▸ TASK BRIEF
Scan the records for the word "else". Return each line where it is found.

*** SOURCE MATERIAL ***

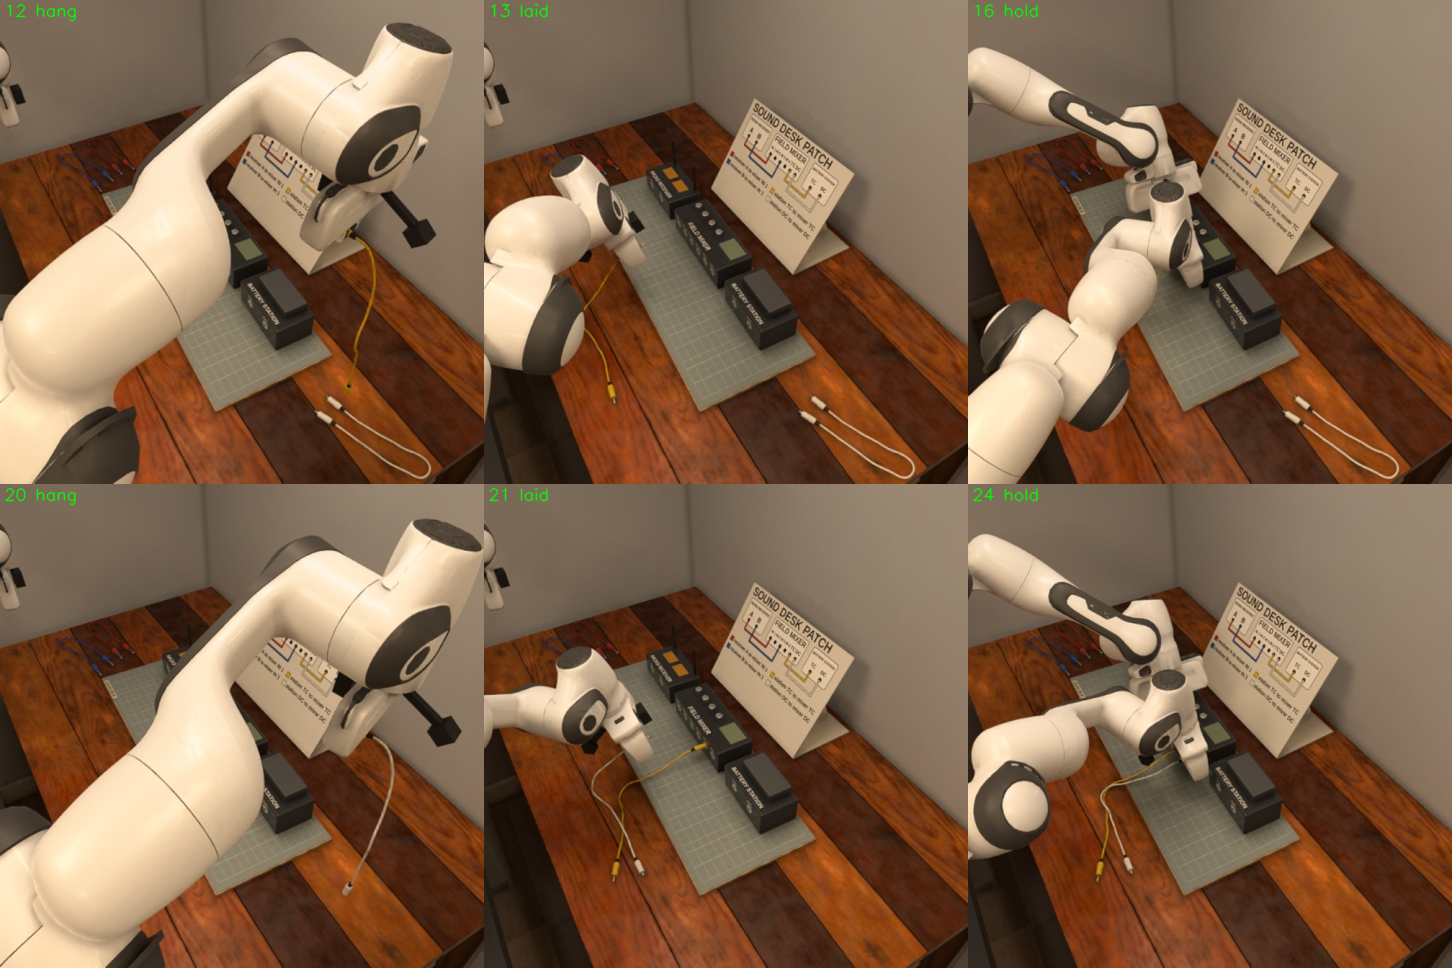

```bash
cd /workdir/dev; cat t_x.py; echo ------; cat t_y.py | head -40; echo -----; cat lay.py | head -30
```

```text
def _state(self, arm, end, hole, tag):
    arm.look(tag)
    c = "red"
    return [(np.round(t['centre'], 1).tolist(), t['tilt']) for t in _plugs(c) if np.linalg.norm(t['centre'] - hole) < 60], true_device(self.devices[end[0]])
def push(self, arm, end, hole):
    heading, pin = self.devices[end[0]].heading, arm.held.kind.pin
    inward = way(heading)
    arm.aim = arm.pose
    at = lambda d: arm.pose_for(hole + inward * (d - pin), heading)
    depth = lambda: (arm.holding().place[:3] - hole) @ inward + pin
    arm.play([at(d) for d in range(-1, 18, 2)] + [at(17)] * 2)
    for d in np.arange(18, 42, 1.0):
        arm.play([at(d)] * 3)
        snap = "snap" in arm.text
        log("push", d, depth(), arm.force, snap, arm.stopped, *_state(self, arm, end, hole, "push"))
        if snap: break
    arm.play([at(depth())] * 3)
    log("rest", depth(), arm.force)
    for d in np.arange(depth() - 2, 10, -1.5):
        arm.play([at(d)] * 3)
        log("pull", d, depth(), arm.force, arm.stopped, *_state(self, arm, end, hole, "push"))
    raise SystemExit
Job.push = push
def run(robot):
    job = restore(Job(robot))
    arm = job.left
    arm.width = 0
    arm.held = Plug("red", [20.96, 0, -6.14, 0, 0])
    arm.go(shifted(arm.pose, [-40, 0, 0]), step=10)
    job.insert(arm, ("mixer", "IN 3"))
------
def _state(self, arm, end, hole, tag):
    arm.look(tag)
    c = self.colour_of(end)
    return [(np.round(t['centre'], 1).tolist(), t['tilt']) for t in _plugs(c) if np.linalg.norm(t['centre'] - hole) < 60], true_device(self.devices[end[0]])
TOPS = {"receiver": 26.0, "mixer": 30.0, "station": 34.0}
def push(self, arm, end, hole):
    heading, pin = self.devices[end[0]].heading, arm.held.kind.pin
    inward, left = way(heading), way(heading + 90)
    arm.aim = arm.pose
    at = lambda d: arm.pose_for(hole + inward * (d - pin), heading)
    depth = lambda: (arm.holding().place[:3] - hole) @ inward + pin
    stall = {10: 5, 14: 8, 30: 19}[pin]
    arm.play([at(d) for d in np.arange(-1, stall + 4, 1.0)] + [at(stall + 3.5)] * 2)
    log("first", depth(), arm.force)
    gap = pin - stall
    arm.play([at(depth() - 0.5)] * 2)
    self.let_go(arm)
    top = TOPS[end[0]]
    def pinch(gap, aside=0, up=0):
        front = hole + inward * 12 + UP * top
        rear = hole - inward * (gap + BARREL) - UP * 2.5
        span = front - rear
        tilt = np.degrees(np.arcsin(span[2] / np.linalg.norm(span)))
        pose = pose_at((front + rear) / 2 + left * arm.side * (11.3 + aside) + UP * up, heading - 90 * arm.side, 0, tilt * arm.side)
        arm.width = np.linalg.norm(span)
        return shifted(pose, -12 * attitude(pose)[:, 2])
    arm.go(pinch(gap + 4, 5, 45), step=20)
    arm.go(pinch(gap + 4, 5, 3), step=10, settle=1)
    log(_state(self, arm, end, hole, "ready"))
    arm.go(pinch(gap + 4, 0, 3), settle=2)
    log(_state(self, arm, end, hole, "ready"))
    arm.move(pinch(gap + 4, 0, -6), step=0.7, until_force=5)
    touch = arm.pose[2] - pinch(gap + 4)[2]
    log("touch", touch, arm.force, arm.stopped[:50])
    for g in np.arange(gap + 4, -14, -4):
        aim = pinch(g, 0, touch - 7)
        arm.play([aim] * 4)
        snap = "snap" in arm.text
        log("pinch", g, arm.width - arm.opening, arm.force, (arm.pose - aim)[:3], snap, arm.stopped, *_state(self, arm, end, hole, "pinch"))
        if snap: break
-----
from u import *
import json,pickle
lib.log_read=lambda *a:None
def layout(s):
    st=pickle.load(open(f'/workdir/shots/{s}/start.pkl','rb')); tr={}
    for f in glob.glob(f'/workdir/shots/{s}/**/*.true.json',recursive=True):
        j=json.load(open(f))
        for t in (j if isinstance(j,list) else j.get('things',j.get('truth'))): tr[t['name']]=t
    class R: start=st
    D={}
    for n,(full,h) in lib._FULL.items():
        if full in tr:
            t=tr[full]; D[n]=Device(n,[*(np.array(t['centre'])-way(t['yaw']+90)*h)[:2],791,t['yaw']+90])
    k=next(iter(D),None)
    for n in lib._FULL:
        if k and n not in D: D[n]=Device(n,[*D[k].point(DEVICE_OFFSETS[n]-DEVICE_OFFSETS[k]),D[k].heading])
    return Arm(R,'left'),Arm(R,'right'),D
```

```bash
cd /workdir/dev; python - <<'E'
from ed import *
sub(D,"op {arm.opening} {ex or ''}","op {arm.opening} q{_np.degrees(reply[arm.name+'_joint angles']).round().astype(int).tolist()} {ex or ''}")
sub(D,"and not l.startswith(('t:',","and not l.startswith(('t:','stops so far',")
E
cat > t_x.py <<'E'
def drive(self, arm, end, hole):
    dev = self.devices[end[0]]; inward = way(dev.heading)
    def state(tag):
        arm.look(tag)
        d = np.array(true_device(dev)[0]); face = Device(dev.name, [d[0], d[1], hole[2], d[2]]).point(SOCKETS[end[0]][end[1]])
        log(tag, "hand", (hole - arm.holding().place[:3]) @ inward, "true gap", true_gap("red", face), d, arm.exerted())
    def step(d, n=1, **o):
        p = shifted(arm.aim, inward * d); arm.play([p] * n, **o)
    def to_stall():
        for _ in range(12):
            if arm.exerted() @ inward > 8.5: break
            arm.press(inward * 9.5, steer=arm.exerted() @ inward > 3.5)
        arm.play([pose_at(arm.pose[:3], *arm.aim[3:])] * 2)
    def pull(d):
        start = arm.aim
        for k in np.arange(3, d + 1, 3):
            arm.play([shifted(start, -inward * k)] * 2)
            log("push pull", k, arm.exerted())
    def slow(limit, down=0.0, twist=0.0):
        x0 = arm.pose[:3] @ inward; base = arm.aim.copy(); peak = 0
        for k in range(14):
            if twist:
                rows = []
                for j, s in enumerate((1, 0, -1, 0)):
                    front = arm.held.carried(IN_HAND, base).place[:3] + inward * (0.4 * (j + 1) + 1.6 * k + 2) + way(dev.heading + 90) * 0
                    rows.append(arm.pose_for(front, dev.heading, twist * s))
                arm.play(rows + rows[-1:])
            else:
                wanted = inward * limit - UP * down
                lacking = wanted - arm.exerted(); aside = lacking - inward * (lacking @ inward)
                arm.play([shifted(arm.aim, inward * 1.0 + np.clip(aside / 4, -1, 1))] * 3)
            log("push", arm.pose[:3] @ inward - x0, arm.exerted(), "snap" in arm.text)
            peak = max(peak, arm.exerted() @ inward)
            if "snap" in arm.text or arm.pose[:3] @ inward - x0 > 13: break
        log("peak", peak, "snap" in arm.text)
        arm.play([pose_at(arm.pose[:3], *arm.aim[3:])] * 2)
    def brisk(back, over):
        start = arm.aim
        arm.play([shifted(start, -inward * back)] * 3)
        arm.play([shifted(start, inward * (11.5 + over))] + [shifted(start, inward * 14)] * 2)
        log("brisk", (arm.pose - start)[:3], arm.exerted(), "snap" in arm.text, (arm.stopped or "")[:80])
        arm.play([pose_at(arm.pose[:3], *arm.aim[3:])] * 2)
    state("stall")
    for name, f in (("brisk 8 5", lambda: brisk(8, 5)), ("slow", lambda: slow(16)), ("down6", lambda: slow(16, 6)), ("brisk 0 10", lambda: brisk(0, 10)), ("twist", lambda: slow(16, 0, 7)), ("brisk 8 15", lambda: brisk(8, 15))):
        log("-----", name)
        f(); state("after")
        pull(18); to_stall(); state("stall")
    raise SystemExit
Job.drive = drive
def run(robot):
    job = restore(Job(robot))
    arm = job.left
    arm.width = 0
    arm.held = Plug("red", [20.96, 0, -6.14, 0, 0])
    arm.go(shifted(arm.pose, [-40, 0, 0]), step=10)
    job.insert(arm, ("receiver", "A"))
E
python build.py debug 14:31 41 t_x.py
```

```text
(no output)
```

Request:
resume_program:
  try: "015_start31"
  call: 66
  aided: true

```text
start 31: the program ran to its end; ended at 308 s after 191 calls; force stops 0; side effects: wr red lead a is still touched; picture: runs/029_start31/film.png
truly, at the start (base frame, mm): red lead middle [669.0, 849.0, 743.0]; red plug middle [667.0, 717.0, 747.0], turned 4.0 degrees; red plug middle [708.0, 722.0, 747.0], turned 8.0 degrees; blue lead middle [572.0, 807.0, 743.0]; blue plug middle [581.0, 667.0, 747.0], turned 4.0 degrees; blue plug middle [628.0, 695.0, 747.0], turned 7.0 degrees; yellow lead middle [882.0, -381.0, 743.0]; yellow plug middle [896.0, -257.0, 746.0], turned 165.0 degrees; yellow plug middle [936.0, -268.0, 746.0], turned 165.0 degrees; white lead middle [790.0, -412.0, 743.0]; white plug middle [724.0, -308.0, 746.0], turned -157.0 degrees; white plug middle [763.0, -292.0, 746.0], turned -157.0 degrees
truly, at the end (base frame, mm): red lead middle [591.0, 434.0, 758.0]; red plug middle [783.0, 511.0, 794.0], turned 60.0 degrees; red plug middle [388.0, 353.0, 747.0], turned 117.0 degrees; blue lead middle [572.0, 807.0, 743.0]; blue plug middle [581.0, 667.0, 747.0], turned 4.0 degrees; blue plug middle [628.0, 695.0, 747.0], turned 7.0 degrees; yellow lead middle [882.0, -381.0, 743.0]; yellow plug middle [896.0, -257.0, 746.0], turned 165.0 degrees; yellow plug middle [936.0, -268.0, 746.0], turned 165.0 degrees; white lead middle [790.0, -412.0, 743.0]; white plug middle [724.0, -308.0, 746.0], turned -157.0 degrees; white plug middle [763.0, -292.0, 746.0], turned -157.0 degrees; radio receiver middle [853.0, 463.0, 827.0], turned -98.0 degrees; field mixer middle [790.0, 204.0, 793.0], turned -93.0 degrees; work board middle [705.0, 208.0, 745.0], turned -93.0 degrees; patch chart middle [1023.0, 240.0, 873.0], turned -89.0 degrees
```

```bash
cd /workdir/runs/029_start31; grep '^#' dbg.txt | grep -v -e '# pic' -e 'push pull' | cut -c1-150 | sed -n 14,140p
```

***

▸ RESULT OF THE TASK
        for t in (j if isinstance(j,list) else j.get('things',j.get('truth'))): tr[t['name']]=t
            else:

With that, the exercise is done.